DeepDiagnos——Driving mutation screening algorithm: This algorithm can quickly analyze the whole genome data of patients and find the driving mutations in them. The algorithm model is mainly divided into two parts. The first part is the judgment of the tumor. First, a series of mutant gene lists are selected by an algorithm, and the possibility of tumor occurrence is judged by these mutations.
The second part is to build a model according to different diseases, put the detected data into the model and score, and then arrange the results in order of the score. The highest score is more likely to occur. The algorithm is currently not ideal for the diagnosis of stage I tumors and is more suitable for early screening of tumors.
Google-DeepVariant: ThisIt is a mutation detection software developed based on deep convolutional neural networks. DeepVariant simulates human analysis of genetic sequencing comparison data, and does not have any prior knowledge of genomics and makes no statistical assumptions on genetic sequencing data. Through supervised learning of a large number of labeled genome comparison data snapshot images and training of deep convolutional neural network (CNN) image recognition models based on the Tensorflow deep learning framework, it is possible to find gene mutations from high-throughput sequencing data and complete genotyping Function, its algorithm has the advantages of sequencing platform irrelevance, cross-species mutation detection, high versatility and other traditional bioinformatics methods.

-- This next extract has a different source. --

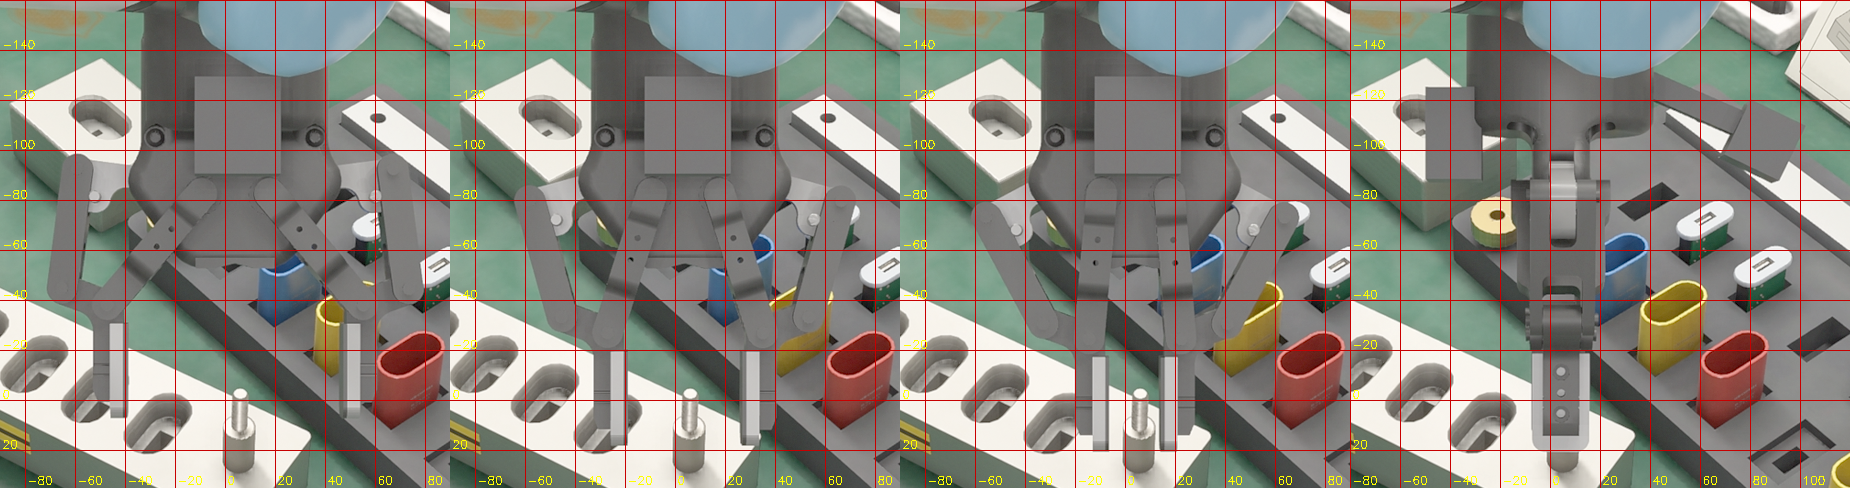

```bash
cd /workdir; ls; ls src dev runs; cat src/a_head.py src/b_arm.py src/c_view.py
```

IBM——Watson for Genomics (WfG): WfG can extract the required information from structured and unstructured information sources on a large scale in a short time, and further machine learning. At the same time, WfG can understand and read the specific mutation and pathology of the tumor, and reconstruct the knowledge base and identify potential treatment options, helping doctors save energy and time and make treatment decisions.
At present, the WfG solution supports a variety of tumor types, including but not limited to common solid tumors such as lung cancer and breast cancer, leukemia, lymphoma, myeloma, hematological tumors, unknown tumors and rare tumors.
At the same time, WfG has established cooperation with expert teams from 14 cancer centers and independent medical laboratories in the United States to make clinical interpretation more standardized. Clinical studies show that for 1018 enrolled patients, WfG completed clinical interpretation of each patient within 3 minutes after targeted full exon sequencing and biomarker analysis.
V. Limitations of the application of artificial intelligence technology in gene detection
1. The domestic lack of core intellectual property technology products for genetic testing, the cost of imported equipment is high.
2. Analysis and interpretation of genetic data There is a shortage of professionals and a large talent gap.
3. There are hidden dangers of discrimination in genetic data in the fields of employment and insurance, which harm the legitimate rights and interests of individuals.
4. The speed of interpretation and deep mining of genetic data is far below the speed of data production.
5. Gene-binding pathological data is easy to match and track to specific individuals, violating personal privacy.
Six, the development trend of intelligent genetic testing
1. The overall gene industry will extend from gene detection to gene editing and gene therapy.
2. The price of gene sequencing has fallen rapidly, driving the rapid development of the consumer-grade gene testing market.
3. Combination of multiple technologies such as gene detection and immunotherapy has become a trend of clinical diagnosis and treatment.
4. The development of pharmacogenomics promotes the development of genomics drugs and promotes the development of precision medicine.
5. Genetic data is integrated into clinical workflows and systems to assist doctors’ decision-making processes.